Source: arXiv:2605.29583 · Published 2026-05-28 · By Yuquan Bi, Baosheng Yu, Yingke Lei, Jianwei Yang, Hongsong Wang, Jie Gui et al.

TL;DR

This paper addresses the problem of embedding high-capacity watermarks into 3D Gaussian Splatting (3DGS) assets to enable robust ownership and provenance verification in large-scale 3D content pipelines. Prior semantic watermarking methods using pre-trained CLIP text encoders are limited to 77-bit messages due to CLIP's fixed token context length. The key innovation is BitC-3DGS, a framework that compresses multiple bits into each semantic token, overcoming this limit and enabling watermark messages beyond 77 bits. To decode compressed messages, a novel dual-branch decoder jointly predicts the chunk-level token indices and the bit-level representation, improving message recovery accuracy. Additionally, a hard-message sampling strategy progressively prioritizes difficult bit patterns during decoder training to mitigate fixed-subset bias and improve generalization. Experiments on synthetic Blender and real LLFF 3D datasets demonstrate that BitC-3DGS can embed and recover 128-bit watermarks with accuracy comparable to 64-bit messages in prior work while maintaining high rendering fidelity (PSNR, SSIM, LPIPS). The approach outperforms state-of-the-art 3DGS watermarking baselines in capacity, robustness to visual and geometric distortions, and recovery of unseen messages.

Key findings

• BitC-3DGS supports 128-bit watermark capacity with decoding accuracy (~91.4%) comparable to prior methods’ 64-bit (~95.07%) performance (Table II).
• At 64 bits, BitC-3DGS achieves 97.9% bit accuracy [In] vs 95.07% for GuardSplat baseline (Table I).
• Hard-message sampling reduces the performance gap between seen and unseen messages from 4.29% to 1.18% at 64 bits, demonstrating improved generalization (Table IV).
• Bit-compressed tokenization groups multiple bits per token, increasing payload under the fixed 77-token CLIP context length.
• Dual-branch decoder jointly optimizes chunk-level cross-entropy loss and bit-level BCE loss, improving decoding reliability.
• BitC-3DGS maintains high rendering quality—e.g., at 128 bits, PSNR increases from 33.01 to 34.32 and LPIPS decreases from 0.0099 to 0.0068 vs. baseline (Table II).
• Robustness tests under seven 2D perturbations and three 3D geometric attacks show BitC-3DGS consistently outperforms previous methods, maintaining >94% decoding accuracy under combined distortions (Table III).
• BitC-3DGS outperforms a strong baseline of GuardSplat augmented with bit compression, confirming the necessity of both compression and specialized decoding.

Threat model

The adversary is assumed to have access to rendered 2D views of the watermarked 3DGS asset but not to the internal 3D representation or embedding secret. They may attempt common visual or geometric distortions (cropping, noise, pruning), but cannot remove or overwrite the watermark without degrading rendering quality. The watermark must be recoverable from arbitrary viewpoints and robust to such perturbations. The adversary cannot manipulate the pretrained CLIP encoder or decoder used for embedding and extraction.

Methodology — deep read

The paper begins by defining the threat model of embedding high-capacity watermarks into 3D Gaussian Splatting (3DGS) representations such that ownership information can be reliably extracted from rendered views, even under distortions and transformations in 2D and 3D.
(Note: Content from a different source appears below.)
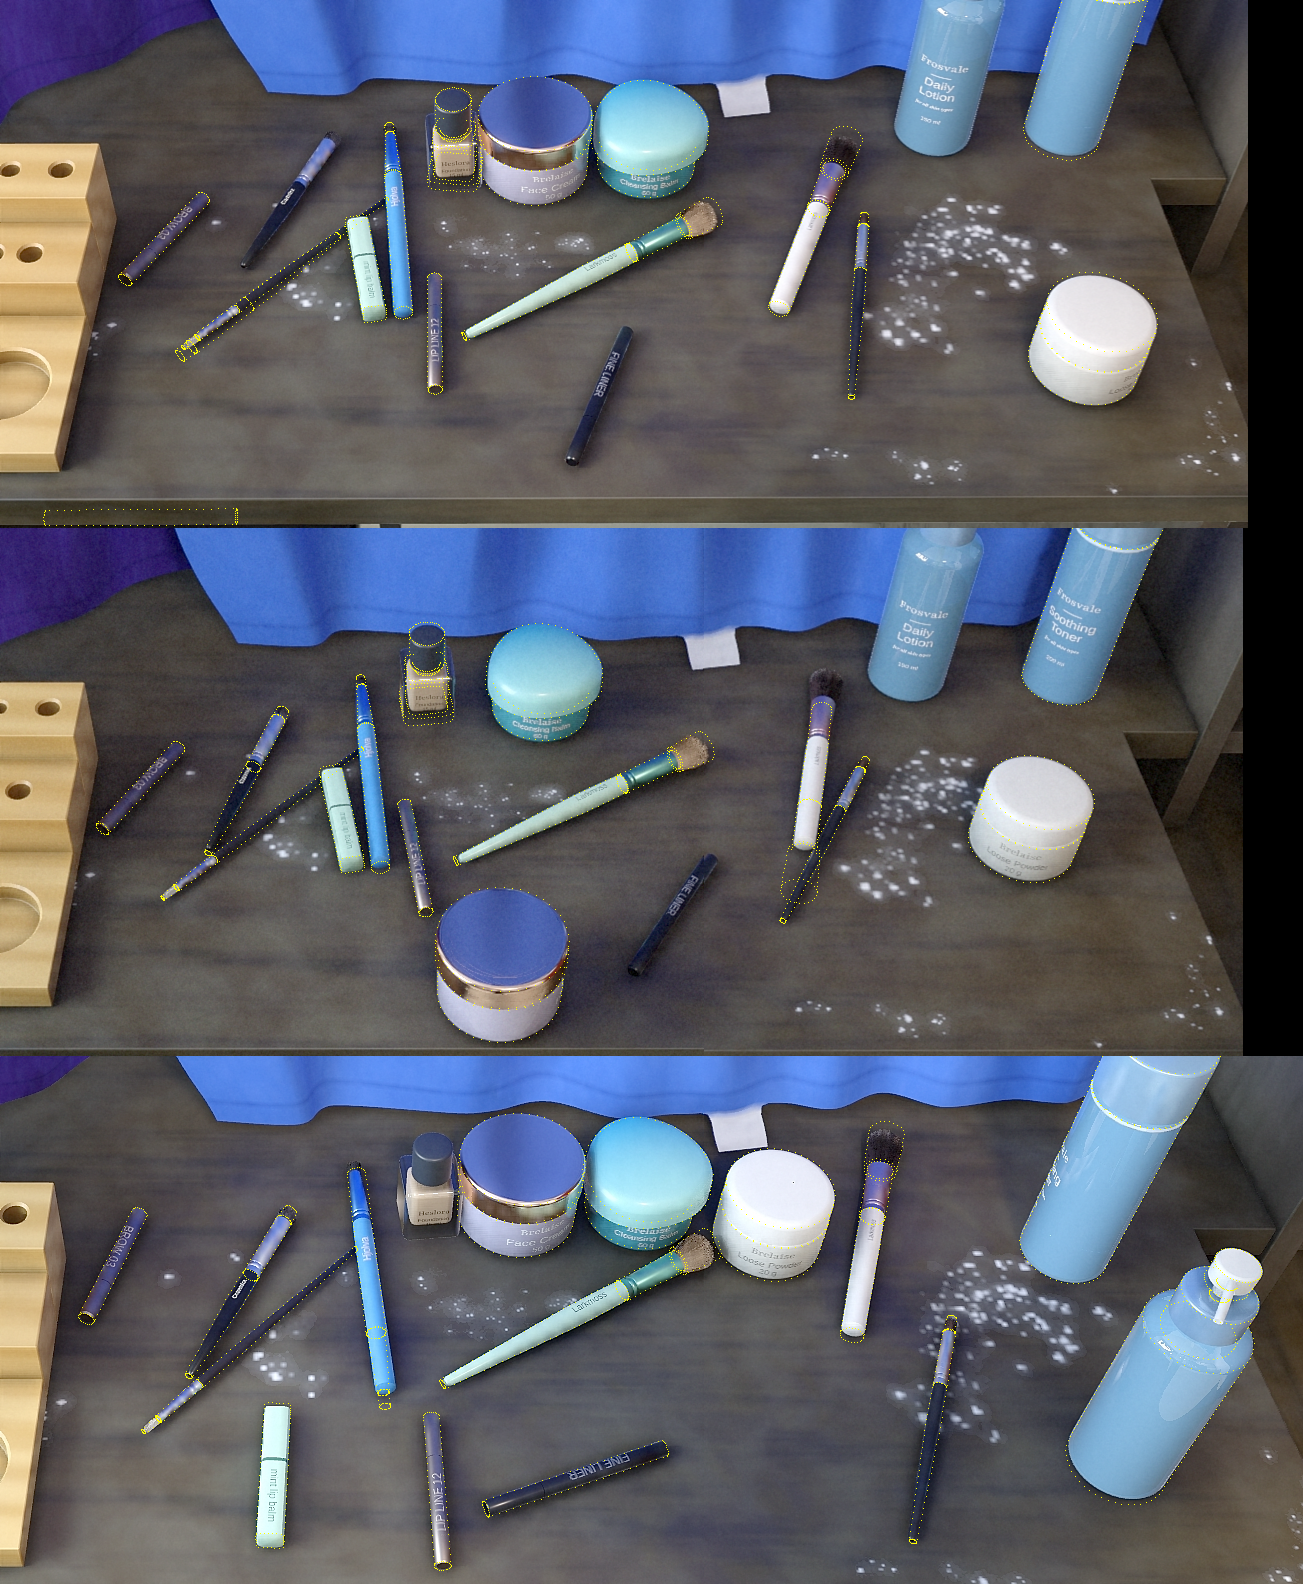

Data consists of two benchmark datasets: Blender (8 synthetic objects with controlled camera trajectories) and LLFF (7 real-world scenes with handheld captures). For each, models are evaluated on 200 held-out views using standard splits, measuring bit recovery accuracy, rendering fidelity (PSNR, SSIM, LPIPS), and robustness to various attacks.

The core architecture includes a bit-compressed tokenization scheme: a binary message of length L is split into C chunks of n bits, each chunk mapped to one of 2^n semantic tokens from the CLIP vocabulary via a deterministic position-aware lookup table. This compresses multiple bits per token, overcoming CLIP's 77-token limit. The token sequence is zero-padded to 77 tokens for encoding.

To decode, a dual-branch decoder operates on normalized 512-D CLIP text embeddings. The chunk branch predicts discrete chunk indices via a transformer encoder and cross-entropy loss. The bit branch directly outputs bit logits, refined via gated self-attention and optimized via binary cross-entropy loss. Losses from chunk, projected-bit (marginalized from chunk probs), and direct bit predictions are combined with weighted sum.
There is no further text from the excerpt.